Pasal 3 UU tersebut menyatakan bahwa penyiaran diselenggarakan dengan tujuan untuk memperkukuh integrasi nasional, terbinanya watak dan jati diri bangsa yang beriman dan bertakwa, mencerdaskan kehidupan bangsa, memajukan kesejahteraan umum dalam rangka membangun masyarakat yang mandiri, demokratis, adil, dan sejahtera, serta menumbuhkan industri penyiaran Indonesia.
Melihat silang pendapat di masyarakat terkait dengan tayangan Fajar Sadboy di televisi, Komisi Penyiaran Indonesia yang diberikan amanah oleh UU Nomor 32 Tahun 2002 tentang Penyiaran, tak boleh tinggal diam. KPI harus menyikapinya sesuai Pedoman Perilaku Penyiaran (P3) dan Standar Program Siaran (SPS) 2012. Ada atau tidaknya pelanggaran dalam program hiburan di televisi dengan menampilkan Fajar Sadboy dan mantan pacarnya perlu disampaikan KPI sehingga industri pertelevisian bisa mengetahui rambu-rambu yang harus dipatuhi. Begitu pula masyarakat bisa mengetahui apa saja yang boleh dan tidak boleh ditayangkan di televisi.
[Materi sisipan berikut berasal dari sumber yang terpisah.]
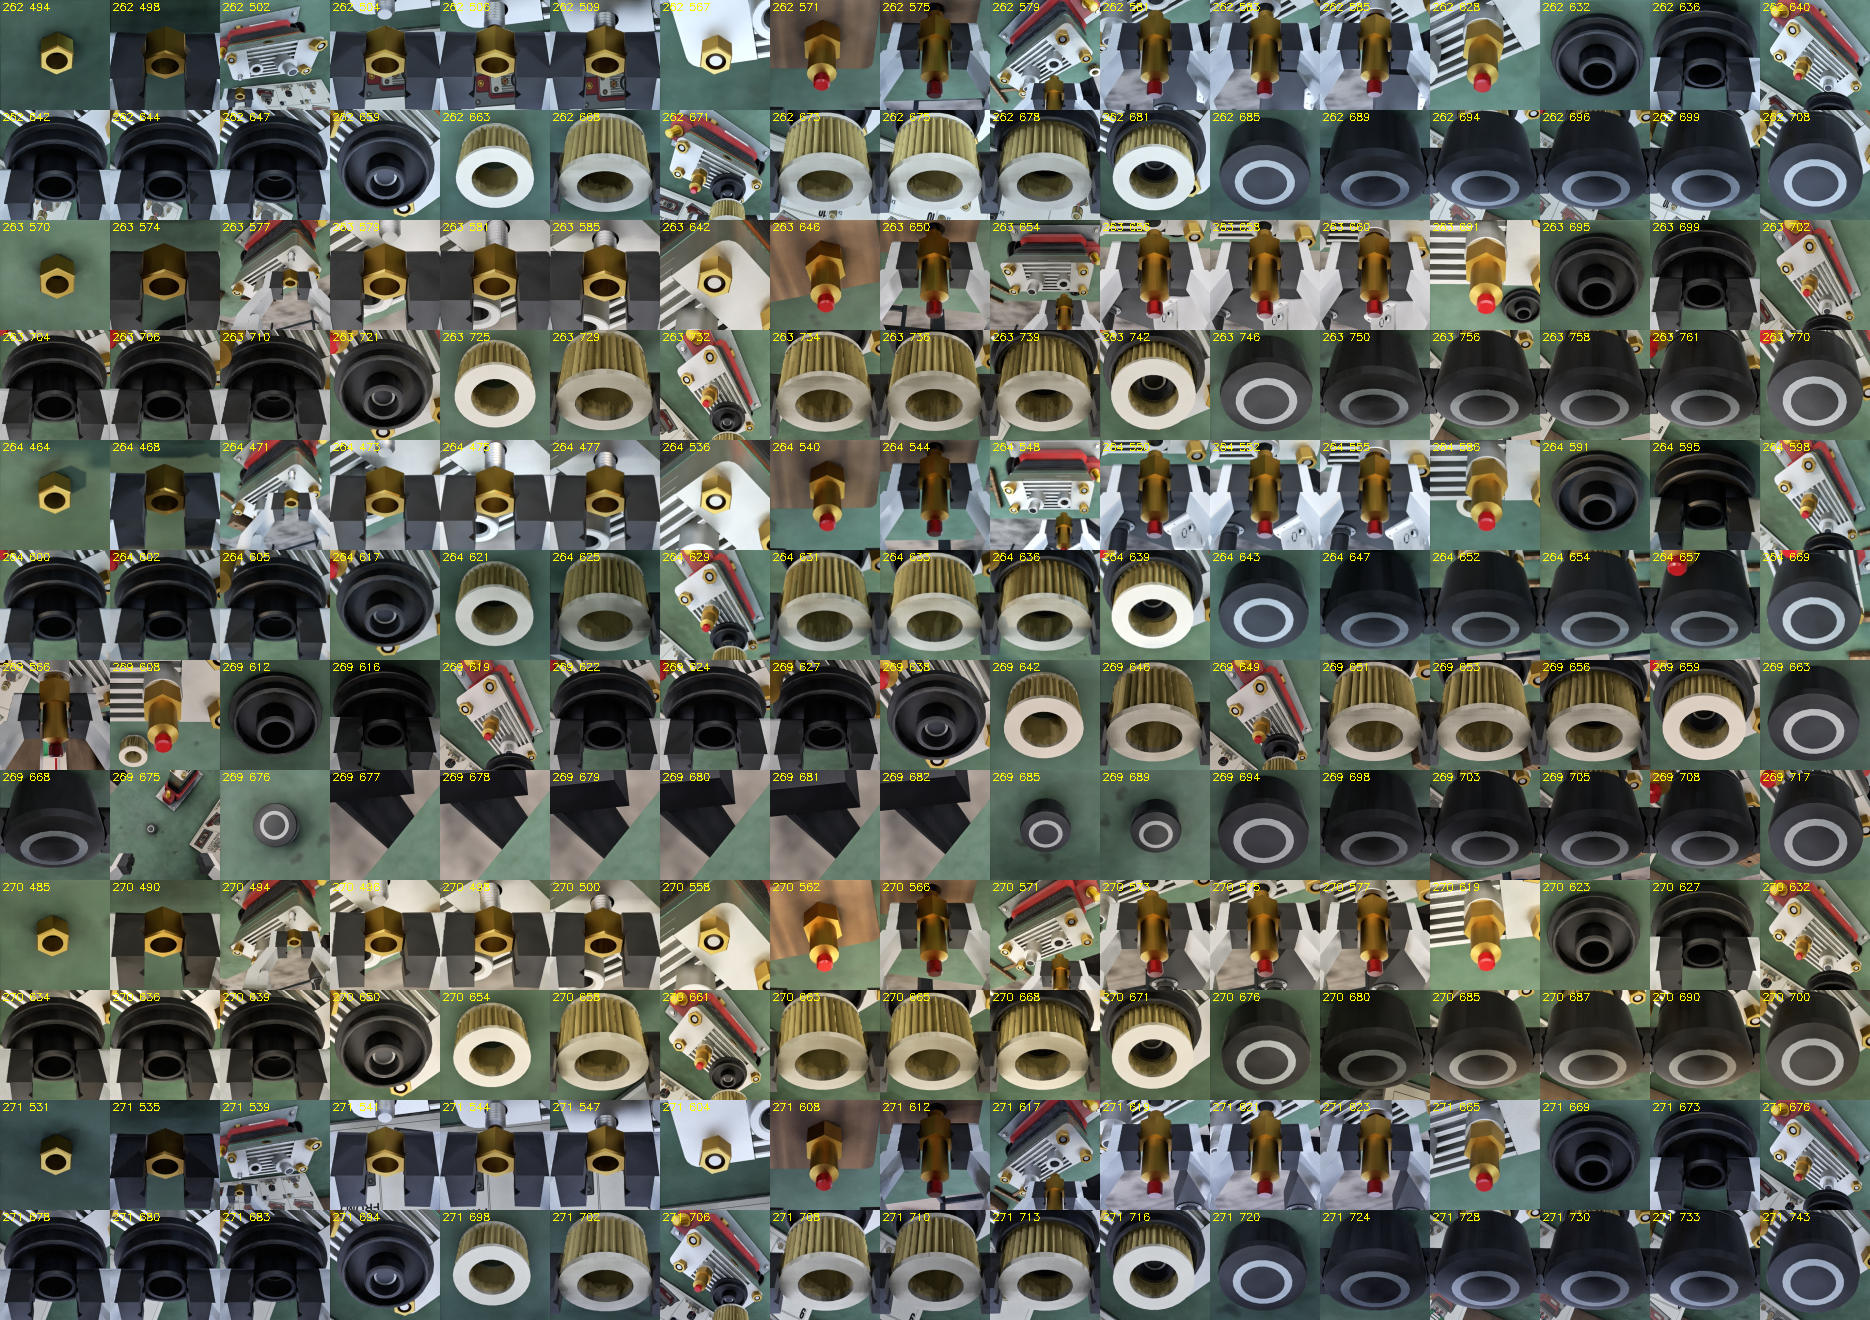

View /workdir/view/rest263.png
Seiring mencuatnya Fajar di media sosial dan televisi bermunculan pula video-video fajar sejak masih kecil di kampungnya dalam berbagai kesempatan. Remaja itu memang memiliki bakat sebagai penghibur. Fajar pintar berekspresi, menyusun kata-kata puitis, bahkan tausiah. Menurut Piaget, anak adalah pembelajar aktif yang membangun sendiri pengetahuannya dari pengalamannya yang berarti (Essa, 2014:126). Artinya, Fajar Sadboy atau siapa pun anak yang berpotensi hendaknya diberikan ruang ekspresi, produktif berkarya, dan menginspirasi bagi anak-anak lainnya. Tabik!